Impacts of the international agenda on the governance of biodiversity and its ecosystem services

Ana María HernándezInstituto Alexander von Humboldt Rodrigo MorenoInstituto Alexander von Humboldt Leonardo BocanegraInstituto Alexander von Humboldt María Eugenia RinaudoInstituto Alexander von Humboldt Sergio Andrés ArangurenInstituto Alexander von Humboldt

International obligations regarding biodiversity require an effective consensus between national development proposals. The Colombian Government is expected to conciliate the goals of a sustainable national model with sectorial policies and also to assume the notion of biodiversity as the support of social and economic development.

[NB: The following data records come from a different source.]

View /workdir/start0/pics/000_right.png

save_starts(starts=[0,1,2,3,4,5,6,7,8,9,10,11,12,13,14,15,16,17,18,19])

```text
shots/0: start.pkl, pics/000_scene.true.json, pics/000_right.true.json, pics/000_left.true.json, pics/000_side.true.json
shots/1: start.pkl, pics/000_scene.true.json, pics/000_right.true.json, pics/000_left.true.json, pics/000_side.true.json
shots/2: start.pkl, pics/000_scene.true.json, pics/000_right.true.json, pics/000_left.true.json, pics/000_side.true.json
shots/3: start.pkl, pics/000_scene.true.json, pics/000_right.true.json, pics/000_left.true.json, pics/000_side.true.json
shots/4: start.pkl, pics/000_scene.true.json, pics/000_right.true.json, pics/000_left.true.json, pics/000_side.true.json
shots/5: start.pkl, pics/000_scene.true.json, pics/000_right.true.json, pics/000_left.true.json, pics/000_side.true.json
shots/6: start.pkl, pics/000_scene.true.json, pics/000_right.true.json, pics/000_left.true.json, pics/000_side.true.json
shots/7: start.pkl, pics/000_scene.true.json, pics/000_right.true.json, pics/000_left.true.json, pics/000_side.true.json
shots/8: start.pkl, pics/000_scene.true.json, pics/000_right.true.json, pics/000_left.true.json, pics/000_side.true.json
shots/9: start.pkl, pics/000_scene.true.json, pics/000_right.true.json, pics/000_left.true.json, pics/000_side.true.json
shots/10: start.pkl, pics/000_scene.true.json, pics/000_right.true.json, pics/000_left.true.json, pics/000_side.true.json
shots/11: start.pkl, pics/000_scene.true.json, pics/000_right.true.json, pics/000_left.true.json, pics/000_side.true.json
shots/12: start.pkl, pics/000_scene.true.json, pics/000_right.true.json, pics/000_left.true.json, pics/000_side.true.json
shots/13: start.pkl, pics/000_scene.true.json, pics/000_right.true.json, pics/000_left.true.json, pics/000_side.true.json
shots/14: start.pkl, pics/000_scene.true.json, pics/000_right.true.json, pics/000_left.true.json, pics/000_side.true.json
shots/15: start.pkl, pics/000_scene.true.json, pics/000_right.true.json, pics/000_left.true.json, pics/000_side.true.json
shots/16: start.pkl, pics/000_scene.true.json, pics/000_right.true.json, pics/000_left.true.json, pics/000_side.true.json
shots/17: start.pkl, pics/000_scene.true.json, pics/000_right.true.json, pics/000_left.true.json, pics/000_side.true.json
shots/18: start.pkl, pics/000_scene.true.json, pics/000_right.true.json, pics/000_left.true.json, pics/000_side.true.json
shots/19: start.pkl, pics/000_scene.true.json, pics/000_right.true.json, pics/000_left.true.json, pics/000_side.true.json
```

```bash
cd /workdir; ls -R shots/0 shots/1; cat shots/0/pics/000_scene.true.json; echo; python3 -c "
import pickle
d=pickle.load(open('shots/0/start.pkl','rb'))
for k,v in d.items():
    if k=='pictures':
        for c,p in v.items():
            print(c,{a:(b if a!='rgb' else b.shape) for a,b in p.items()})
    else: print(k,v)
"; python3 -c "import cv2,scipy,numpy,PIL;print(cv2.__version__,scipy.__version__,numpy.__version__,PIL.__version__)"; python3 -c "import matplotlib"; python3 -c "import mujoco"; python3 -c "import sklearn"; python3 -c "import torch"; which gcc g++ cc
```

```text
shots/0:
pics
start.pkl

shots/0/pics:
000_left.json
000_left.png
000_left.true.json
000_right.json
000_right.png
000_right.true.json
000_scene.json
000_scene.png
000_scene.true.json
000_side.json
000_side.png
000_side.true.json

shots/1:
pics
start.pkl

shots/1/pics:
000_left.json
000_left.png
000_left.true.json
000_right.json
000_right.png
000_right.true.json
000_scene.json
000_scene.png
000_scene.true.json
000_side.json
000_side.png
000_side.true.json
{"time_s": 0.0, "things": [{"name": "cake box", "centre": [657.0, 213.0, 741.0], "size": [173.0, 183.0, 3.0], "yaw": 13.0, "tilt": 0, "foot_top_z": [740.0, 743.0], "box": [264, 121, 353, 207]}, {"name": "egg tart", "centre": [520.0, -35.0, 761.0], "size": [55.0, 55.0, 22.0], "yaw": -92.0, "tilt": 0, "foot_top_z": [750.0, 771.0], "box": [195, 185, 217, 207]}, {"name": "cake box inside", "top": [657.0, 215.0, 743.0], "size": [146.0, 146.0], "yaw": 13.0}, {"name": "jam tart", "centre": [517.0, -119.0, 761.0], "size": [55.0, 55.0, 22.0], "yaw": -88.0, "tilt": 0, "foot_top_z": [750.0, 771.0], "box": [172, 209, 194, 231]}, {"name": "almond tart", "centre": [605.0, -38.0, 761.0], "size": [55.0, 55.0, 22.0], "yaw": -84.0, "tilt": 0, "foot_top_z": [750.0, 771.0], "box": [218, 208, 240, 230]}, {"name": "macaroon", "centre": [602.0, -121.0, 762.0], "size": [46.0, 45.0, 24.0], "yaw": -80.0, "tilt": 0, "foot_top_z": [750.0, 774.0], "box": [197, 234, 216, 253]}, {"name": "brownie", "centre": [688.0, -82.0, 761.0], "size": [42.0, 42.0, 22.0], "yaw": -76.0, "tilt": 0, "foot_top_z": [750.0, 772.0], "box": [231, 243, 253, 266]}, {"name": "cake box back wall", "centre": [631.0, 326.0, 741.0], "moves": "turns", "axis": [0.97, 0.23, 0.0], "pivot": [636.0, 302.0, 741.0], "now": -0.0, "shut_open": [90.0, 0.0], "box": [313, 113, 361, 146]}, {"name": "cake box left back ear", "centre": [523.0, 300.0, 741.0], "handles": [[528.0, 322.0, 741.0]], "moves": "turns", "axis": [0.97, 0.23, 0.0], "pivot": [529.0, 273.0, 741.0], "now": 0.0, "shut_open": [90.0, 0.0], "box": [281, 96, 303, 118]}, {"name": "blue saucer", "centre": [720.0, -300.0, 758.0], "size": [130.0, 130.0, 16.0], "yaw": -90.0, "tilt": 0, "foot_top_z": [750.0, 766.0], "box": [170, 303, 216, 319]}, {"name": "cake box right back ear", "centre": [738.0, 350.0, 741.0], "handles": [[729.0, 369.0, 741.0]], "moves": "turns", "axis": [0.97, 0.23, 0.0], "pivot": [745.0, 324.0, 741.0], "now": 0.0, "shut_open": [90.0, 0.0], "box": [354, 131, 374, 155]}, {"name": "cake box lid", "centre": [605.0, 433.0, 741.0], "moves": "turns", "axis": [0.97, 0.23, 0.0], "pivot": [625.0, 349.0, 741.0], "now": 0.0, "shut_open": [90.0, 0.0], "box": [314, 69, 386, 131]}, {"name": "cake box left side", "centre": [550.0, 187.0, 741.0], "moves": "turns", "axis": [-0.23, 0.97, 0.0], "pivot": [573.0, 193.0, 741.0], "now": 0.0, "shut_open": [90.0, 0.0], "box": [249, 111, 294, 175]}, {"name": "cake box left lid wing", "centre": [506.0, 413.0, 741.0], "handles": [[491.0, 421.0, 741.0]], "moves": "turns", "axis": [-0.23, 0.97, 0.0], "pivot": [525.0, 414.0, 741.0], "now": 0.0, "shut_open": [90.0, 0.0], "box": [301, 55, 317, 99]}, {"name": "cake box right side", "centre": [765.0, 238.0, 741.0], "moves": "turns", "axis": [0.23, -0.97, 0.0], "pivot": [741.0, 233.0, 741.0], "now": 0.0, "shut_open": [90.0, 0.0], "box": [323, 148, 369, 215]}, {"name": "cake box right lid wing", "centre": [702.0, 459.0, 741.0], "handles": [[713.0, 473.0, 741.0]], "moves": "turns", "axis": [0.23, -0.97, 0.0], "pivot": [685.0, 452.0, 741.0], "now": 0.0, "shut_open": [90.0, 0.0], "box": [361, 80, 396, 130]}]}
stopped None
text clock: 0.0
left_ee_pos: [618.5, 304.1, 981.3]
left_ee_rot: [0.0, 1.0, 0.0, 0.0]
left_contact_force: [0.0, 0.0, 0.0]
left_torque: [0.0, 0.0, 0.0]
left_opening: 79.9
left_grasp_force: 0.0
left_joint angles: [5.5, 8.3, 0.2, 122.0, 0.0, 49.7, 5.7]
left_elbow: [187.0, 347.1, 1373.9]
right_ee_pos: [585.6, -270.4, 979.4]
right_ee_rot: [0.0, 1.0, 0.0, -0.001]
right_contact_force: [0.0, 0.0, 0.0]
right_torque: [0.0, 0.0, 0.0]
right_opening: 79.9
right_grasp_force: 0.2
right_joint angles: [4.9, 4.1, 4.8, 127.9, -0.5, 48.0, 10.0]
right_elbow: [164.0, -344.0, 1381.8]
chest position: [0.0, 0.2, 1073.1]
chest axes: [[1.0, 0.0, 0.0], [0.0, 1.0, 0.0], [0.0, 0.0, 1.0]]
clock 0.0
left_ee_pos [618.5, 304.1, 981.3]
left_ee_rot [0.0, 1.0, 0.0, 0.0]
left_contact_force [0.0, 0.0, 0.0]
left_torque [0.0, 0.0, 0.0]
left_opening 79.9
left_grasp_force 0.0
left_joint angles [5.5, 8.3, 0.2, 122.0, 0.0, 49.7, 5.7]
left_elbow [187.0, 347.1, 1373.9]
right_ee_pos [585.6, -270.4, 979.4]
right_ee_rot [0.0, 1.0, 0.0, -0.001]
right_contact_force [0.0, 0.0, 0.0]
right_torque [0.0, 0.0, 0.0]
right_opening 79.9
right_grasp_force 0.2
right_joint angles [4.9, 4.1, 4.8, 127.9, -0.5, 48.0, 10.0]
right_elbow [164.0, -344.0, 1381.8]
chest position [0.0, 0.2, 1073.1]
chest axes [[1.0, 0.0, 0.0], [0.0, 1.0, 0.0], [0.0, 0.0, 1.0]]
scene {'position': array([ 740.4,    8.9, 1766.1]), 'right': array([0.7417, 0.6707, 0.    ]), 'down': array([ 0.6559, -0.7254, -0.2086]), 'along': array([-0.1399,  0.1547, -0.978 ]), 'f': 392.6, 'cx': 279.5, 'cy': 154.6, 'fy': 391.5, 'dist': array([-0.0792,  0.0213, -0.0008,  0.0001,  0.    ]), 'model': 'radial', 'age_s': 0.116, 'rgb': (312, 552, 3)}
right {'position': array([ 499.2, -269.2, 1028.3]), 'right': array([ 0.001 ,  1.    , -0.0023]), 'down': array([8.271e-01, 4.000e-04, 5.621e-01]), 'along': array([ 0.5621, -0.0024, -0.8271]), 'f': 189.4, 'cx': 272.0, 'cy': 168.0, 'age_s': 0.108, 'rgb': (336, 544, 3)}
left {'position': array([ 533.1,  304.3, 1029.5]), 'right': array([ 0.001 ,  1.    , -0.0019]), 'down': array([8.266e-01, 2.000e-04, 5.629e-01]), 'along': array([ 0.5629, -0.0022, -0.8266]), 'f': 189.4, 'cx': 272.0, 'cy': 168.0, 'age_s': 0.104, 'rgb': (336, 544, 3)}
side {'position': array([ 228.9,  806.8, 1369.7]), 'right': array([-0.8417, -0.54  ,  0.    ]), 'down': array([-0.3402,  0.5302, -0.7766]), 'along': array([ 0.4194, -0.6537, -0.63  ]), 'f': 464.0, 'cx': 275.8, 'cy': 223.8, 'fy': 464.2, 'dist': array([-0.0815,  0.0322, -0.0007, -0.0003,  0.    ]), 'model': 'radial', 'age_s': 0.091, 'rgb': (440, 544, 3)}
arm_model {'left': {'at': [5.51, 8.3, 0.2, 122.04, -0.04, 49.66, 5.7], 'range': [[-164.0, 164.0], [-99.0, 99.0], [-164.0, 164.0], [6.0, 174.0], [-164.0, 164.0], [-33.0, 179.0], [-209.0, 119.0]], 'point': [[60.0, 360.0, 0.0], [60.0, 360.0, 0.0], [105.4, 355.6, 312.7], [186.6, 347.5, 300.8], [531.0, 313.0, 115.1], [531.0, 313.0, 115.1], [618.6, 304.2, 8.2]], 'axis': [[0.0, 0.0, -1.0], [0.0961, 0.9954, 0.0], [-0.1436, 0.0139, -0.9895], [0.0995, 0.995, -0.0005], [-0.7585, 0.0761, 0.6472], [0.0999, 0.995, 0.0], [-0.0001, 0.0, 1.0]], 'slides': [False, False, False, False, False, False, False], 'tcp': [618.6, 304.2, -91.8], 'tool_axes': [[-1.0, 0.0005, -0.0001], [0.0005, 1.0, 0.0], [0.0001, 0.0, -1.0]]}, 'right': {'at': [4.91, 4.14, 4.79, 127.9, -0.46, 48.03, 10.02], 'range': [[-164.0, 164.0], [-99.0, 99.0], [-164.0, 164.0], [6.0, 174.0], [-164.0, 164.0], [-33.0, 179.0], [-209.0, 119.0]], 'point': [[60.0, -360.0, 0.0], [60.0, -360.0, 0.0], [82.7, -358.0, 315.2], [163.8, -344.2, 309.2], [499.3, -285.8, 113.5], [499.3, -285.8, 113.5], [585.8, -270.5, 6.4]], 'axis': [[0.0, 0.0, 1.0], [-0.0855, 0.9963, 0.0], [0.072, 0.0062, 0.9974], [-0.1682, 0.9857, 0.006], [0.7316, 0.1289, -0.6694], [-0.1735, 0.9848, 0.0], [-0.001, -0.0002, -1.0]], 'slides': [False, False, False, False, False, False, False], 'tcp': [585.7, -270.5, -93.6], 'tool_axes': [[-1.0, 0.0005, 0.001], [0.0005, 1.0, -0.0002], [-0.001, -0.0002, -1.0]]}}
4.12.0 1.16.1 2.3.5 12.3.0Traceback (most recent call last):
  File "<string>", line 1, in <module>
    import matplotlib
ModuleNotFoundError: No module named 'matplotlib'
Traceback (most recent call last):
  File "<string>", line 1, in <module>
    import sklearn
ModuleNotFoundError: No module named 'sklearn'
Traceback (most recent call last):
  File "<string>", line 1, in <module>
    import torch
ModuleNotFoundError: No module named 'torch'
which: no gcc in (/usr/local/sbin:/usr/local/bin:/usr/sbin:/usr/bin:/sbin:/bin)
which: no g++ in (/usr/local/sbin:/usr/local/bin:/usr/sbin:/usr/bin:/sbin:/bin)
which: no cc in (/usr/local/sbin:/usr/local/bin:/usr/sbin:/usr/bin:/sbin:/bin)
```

Managing the natural heritage of a country usually has great challenges. In Colombia, international trends have encouraged the formation of environmental institutions. In fact, in the framework of the Rio Summit in 1992, Colombia strengthened legal, financial, and institutional structures sufficiently enough to improve the management and administration of its natural resources1.

In the 90s Colombia experienced an environmentalist surge that influenced all sectors of society and additionally induced the establishment of a new mechanism of environmental management, the Environmental National System (SINA for its initials in Spanish), in the drafting of the Political Constitution of 1991. However, such impetus ceased in the following decades due to, among other aspects, the creation of development plans that did not connect conservation needs to those of economic growth. Thus plans for mitigating impacts and improving environmental quality were left, again, to have a minor role in public policies2.

In contrast, the international positioning of Colombia regarding environmental subjects during this millennium has offered alternatives to confront the problem of institutional weakness. Colombia has participated in the Rio Summit; Multilateral Environmental Agreements (MEAs) including the Convention on Biological Diversity (CBD) and its protocols, the Framework Convention on Climate Change, the Convention on International Trade of Endangered Species of Wild Fauna and Flora (CITES), and the Ramsar Convention; the Commission on Sustainable Development; and Rio+20, among others. Such participation has allowed for the incorporation of national priorities in the international agenda, and additionally has made the Colombian State responsible for including them in its policies, plans, and programs. Furthermore, international cooperation as a mechanism of financing the fulfillment of international obligations has been more frequently used.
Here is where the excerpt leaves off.